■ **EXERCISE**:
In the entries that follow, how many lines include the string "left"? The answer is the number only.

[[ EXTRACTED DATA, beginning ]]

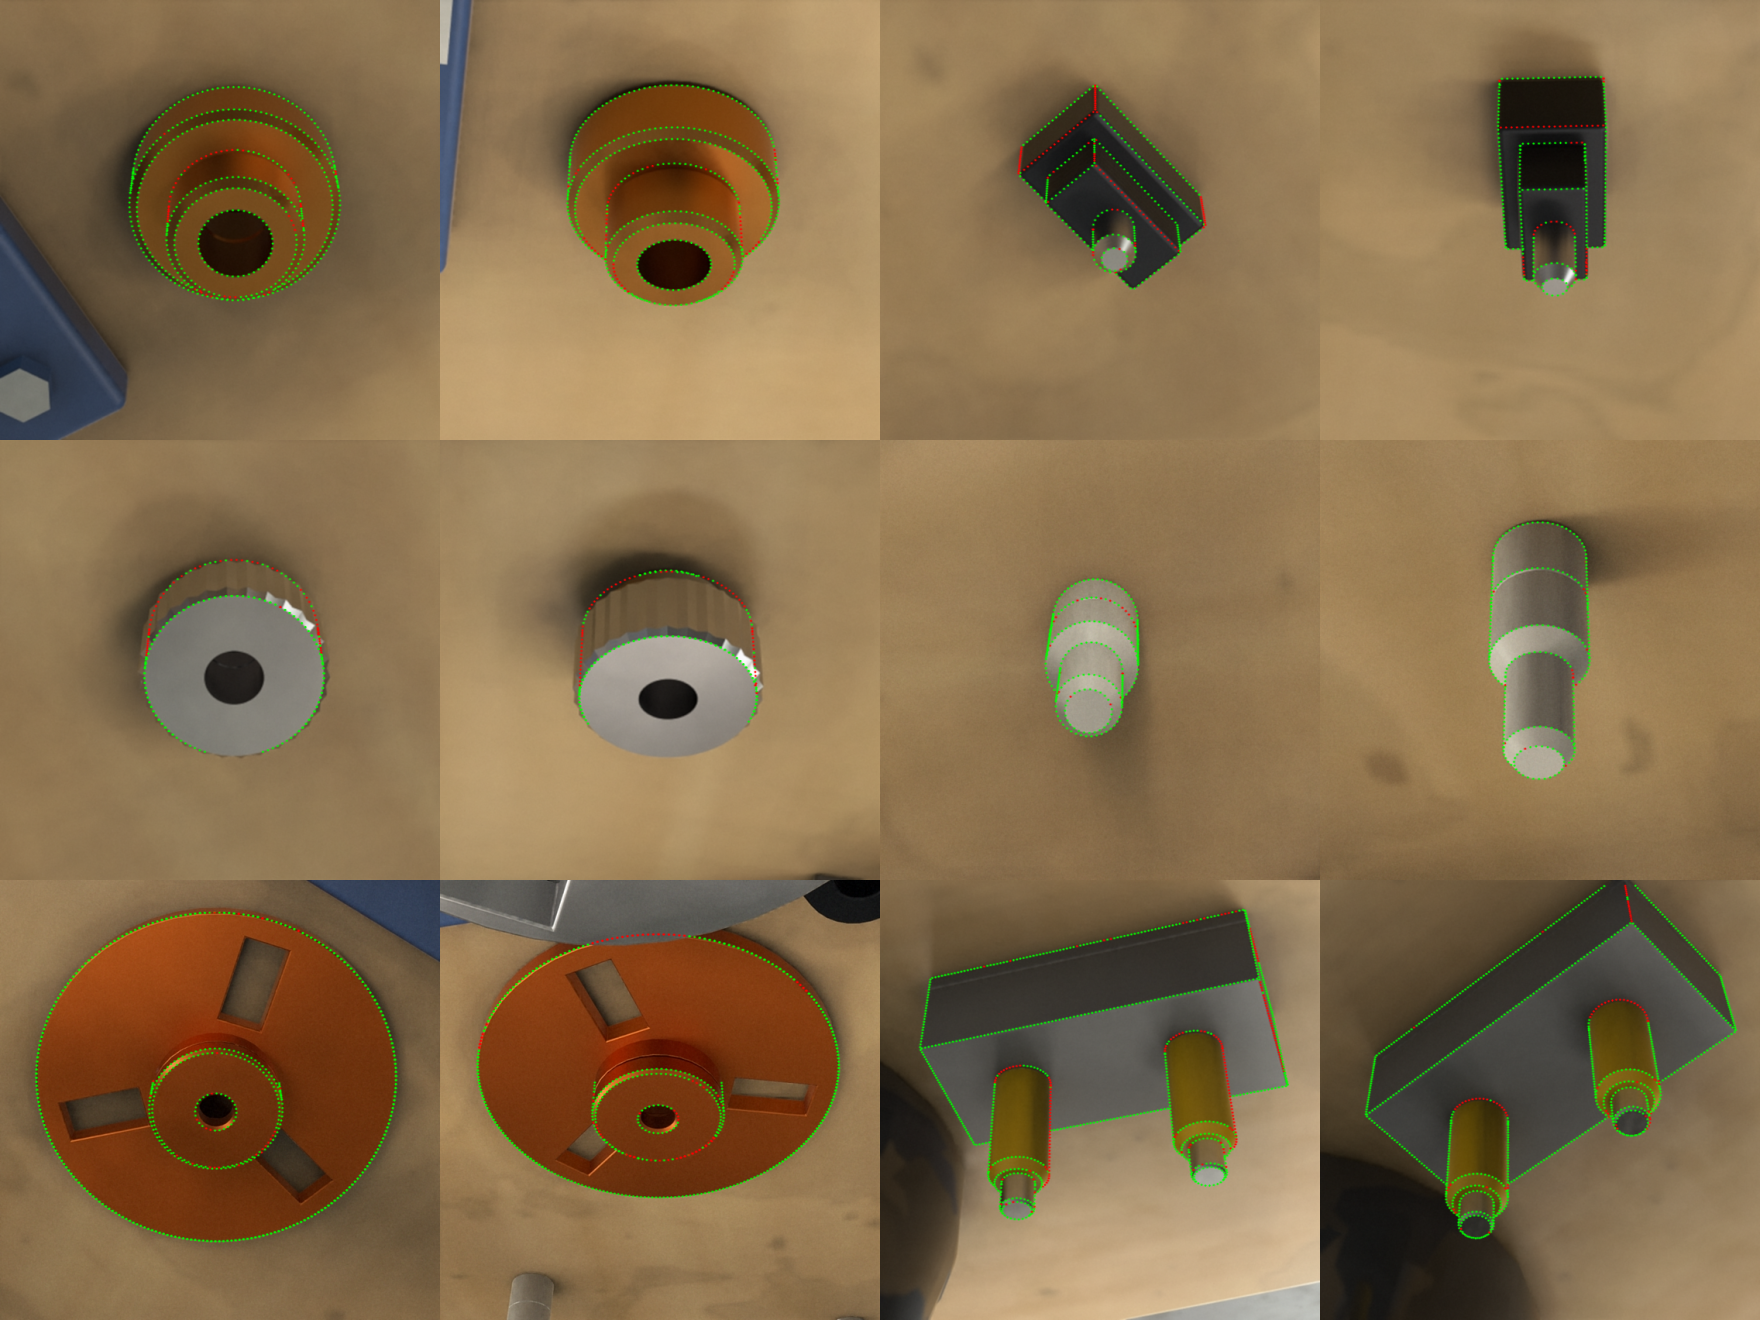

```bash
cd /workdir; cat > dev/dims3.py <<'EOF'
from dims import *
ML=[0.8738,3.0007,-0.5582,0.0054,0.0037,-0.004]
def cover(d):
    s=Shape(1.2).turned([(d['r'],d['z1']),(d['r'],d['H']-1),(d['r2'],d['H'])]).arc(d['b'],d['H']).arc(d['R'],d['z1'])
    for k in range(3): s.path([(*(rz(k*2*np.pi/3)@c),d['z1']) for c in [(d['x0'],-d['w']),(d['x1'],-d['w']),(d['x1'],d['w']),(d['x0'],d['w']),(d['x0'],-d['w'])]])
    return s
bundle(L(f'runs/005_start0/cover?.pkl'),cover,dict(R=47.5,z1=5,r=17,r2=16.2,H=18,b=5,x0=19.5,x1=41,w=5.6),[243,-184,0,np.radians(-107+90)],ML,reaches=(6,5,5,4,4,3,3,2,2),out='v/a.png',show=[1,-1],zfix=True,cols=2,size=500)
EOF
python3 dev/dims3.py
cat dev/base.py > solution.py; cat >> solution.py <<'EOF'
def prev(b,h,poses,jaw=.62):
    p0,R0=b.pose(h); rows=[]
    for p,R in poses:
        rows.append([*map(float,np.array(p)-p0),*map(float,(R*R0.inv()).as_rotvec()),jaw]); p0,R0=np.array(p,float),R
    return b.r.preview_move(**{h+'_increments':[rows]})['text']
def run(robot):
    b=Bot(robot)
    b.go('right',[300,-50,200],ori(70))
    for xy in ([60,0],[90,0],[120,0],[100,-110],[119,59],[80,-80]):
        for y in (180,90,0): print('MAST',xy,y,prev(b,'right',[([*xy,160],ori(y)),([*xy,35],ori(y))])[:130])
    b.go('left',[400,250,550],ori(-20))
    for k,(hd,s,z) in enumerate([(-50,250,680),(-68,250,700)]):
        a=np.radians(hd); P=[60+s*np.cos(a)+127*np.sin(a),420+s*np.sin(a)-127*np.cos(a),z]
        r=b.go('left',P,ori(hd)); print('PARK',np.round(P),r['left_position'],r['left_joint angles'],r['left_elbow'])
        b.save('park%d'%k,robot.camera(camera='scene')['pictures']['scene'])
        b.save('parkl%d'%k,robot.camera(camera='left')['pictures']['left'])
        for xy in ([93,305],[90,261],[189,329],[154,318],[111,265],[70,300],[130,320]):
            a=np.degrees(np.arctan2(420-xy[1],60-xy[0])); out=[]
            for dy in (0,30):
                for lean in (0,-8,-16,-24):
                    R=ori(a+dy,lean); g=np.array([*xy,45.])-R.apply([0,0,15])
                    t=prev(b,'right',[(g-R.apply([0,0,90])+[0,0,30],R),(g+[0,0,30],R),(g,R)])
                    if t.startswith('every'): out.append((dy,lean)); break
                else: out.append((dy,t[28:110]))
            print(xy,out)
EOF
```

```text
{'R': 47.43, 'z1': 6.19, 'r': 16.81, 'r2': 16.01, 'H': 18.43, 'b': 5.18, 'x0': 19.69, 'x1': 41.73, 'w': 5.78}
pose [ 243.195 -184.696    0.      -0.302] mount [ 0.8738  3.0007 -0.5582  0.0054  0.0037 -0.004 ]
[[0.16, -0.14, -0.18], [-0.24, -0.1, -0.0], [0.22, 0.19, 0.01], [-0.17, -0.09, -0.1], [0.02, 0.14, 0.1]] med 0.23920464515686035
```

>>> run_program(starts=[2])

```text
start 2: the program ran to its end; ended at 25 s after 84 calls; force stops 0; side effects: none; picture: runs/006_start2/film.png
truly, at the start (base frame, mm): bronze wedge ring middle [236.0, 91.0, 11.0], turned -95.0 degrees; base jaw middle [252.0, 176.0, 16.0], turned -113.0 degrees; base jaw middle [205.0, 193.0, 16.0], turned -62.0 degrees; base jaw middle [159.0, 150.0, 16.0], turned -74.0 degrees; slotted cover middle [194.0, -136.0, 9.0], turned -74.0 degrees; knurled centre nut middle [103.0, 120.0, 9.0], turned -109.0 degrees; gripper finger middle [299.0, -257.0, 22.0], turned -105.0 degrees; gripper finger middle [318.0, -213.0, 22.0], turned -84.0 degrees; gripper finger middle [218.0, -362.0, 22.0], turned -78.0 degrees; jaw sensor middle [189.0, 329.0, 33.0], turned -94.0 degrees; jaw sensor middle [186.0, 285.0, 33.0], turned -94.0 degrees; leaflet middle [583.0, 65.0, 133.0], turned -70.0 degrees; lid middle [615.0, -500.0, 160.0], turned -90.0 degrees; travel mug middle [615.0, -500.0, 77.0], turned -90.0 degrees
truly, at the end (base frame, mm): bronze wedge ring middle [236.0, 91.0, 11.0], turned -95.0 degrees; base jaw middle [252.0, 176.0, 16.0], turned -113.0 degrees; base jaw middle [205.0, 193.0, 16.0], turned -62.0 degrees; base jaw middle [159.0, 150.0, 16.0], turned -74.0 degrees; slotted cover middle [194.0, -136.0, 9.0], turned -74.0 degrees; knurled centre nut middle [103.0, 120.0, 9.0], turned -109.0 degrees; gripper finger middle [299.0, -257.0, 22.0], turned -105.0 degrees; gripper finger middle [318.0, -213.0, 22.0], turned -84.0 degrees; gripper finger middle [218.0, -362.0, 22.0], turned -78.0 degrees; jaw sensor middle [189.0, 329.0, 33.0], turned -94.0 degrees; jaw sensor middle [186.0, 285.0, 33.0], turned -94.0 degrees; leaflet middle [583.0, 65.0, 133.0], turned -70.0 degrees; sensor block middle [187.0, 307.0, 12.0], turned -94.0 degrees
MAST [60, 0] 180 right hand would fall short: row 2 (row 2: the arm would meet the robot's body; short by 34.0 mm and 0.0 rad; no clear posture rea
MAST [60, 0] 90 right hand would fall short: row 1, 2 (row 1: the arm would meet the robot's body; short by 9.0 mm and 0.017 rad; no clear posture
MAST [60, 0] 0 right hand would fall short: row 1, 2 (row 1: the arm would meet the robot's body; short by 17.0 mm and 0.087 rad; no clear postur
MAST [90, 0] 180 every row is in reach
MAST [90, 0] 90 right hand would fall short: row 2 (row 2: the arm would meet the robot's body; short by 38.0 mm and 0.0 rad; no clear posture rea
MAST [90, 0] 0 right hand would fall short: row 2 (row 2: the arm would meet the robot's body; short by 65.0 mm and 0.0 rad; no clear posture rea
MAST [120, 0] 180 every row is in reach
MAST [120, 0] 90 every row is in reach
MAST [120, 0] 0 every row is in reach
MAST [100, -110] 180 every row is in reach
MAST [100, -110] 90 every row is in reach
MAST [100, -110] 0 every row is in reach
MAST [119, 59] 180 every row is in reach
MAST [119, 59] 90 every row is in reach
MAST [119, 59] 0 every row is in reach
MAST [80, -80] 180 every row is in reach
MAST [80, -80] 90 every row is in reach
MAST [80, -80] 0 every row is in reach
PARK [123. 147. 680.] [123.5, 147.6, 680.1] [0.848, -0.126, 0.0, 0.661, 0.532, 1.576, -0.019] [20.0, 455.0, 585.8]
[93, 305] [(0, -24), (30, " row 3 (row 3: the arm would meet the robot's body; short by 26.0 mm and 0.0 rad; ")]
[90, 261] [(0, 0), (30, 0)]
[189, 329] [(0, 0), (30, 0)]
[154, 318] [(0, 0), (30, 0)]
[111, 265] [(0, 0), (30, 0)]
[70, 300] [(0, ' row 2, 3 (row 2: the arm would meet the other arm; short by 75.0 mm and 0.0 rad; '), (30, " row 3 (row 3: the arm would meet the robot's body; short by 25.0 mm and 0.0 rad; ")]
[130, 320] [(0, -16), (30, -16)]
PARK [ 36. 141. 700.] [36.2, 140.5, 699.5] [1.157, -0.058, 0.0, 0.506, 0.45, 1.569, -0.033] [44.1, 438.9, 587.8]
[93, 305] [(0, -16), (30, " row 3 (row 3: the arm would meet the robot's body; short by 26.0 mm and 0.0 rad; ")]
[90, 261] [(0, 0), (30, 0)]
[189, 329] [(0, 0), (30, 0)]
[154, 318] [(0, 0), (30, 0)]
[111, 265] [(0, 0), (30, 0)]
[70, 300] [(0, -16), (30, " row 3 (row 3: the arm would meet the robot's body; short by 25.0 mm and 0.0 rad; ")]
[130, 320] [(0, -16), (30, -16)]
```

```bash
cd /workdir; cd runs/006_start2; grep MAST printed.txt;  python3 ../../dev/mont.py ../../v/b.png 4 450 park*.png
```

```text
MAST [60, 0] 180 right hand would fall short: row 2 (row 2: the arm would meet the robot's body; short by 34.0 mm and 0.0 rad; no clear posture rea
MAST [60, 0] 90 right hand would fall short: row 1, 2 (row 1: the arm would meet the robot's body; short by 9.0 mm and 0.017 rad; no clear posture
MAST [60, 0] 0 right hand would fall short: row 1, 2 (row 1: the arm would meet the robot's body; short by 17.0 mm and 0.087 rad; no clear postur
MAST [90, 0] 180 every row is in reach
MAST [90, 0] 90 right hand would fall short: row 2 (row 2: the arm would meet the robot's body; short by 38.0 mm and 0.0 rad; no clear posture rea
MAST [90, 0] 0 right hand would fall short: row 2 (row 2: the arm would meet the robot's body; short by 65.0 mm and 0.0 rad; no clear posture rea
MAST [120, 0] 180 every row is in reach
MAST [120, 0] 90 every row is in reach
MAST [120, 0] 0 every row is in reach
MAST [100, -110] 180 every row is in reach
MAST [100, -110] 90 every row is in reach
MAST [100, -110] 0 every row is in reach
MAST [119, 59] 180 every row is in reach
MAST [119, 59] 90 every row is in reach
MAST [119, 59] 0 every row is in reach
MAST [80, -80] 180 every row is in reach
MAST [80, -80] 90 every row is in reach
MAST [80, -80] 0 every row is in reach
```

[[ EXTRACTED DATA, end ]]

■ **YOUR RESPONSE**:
3